The internets are ablaze – mostly with scorn – over two different planned communities which have attracted attention after the Newtown, CT shooting: the Citadel and Glenn Beck’s Independence USA. The former is planned to:

…house between 3,500 and 7,000 patriotic American families who agree that being prepared for the emergencies of life and being proficient with the American icon of Liberty — the Rifle — are prudent measures. There will be no HOA (ed – Home Owner’s Association). There will be no recycling police and no local ordinance enforcers from City Hall.

aerialConcept_lg

While Independence, USA would combine Disney World with what appears to be Celebration, FL (also by Disney):

While Independence is very much a dream at this point, the proposed city-theme park hybrid would bring several of Glenn’s seemingly disconnected projects into one place. Media, live events, small business stores, educational projects, charity, entertainment, news, information, and technology R&D – all of these things would have a home in Independence. With the rest of the country and the world going away from the values of freedom, responsibility and truth, Independence would be a place built on the very foundation of those principles. A retreat from the world where entrepreneurs, artists, and creators could come to put their ideas to work. A place for families to bring their children to be inspired.

New Harmony

Some may scorn, but I say: more power to you.
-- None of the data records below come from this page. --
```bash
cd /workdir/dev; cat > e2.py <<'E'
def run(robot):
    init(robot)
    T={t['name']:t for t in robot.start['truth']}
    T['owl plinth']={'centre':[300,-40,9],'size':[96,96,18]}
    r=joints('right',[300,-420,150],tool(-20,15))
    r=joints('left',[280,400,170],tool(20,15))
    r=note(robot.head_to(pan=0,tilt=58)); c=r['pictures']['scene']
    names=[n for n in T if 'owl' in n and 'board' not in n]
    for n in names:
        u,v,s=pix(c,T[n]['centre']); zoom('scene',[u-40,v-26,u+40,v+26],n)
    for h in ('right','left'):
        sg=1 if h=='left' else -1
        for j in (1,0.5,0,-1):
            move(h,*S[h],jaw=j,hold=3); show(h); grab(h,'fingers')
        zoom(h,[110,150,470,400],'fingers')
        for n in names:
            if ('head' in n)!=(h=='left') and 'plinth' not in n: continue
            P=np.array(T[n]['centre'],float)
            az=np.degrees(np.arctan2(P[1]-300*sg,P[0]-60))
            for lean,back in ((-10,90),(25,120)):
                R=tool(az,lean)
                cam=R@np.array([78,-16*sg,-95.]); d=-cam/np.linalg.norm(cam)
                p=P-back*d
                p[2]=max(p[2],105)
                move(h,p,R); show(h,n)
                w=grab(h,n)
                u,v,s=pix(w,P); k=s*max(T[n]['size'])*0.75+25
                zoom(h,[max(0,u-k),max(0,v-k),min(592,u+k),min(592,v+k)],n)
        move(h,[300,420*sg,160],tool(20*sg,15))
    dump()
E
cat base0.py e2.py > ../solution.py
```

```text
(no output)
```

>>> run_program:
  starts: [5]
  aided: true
America has a great and rich history of groups of people coming together to found communities which share their combined values. The various Shakertown’s – such as Pleasant Hill, Kentucky – which dot Pennsylvania, Ohio and Kentucky are but one example of 19th Century utopia settlements founded by the Religious Society of Friends. Another great one is New Harmony, Indiana founded by a pietist, communal German religious group, known as Harmonists, Harmonites or Rappites in 1814. The Village of Mariemont, Ohio is a suburb of Cincinnati and was built in the 1920s by Mary Emery and exhibits English architecture from Norman to classic Georgian style. And you can’t forget any contemporary suburban gated community. Americans just love to build these things.

That isn’t to say these experiments are a always success. Only one or two Shakers remain alive today (since as part of their religion they decided not to procreate), and the Harmonists were really a band of indentured servants for leader George Rapp; who eventually sold New Harmony to move back to Pennsylvania. Mariemont is still a pretty little suburban town, and well, Trayvon Martin.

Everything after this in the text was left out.